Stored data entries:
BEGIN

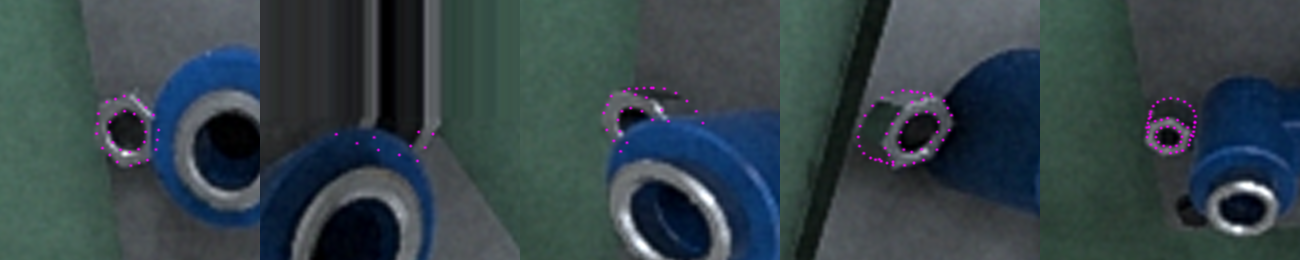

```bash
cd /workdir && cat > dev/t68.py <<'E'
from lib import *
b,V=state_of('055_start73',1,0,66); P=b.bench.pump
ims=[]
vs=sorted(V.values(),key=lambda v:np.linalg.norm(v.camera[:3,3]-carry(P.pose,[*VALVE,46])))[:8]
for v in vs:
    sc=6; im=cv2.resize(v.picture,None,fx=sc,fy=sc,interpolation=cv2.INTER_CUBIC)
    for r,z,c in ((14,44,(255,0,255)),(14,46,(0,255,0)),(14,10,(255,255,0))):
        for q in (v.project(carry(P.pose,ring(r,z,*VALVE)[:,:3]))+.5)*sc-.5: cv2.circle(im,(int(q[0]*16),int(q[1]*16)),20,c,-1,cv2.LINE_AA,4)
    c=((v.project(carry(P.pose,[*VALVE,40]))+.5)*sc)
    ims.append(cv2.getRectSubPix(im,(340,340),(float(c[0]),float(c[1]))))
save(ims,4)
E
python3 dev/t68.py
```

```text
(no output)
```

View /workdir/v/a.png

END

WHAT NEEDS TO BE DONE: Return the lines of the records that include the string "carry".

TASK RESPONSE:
vs=sorted(V.values(),key=lambda v:np.linalg.norm(v.camera[:3,3]-carry(P.pose,[*VALVE,46])))[:8]
        for q in (v.project(carry(P.pose,ring(r,z,*VALVE)[:,:3]))+.5)*sc-.5: cv2.circle(im,(int(q[0]*16),int(q[1]*16)),20,c,-1,cv2.LINE_AA,4)
    c=((v.project(carry(P.pose,[*VALVE,40]))+.5)*sc)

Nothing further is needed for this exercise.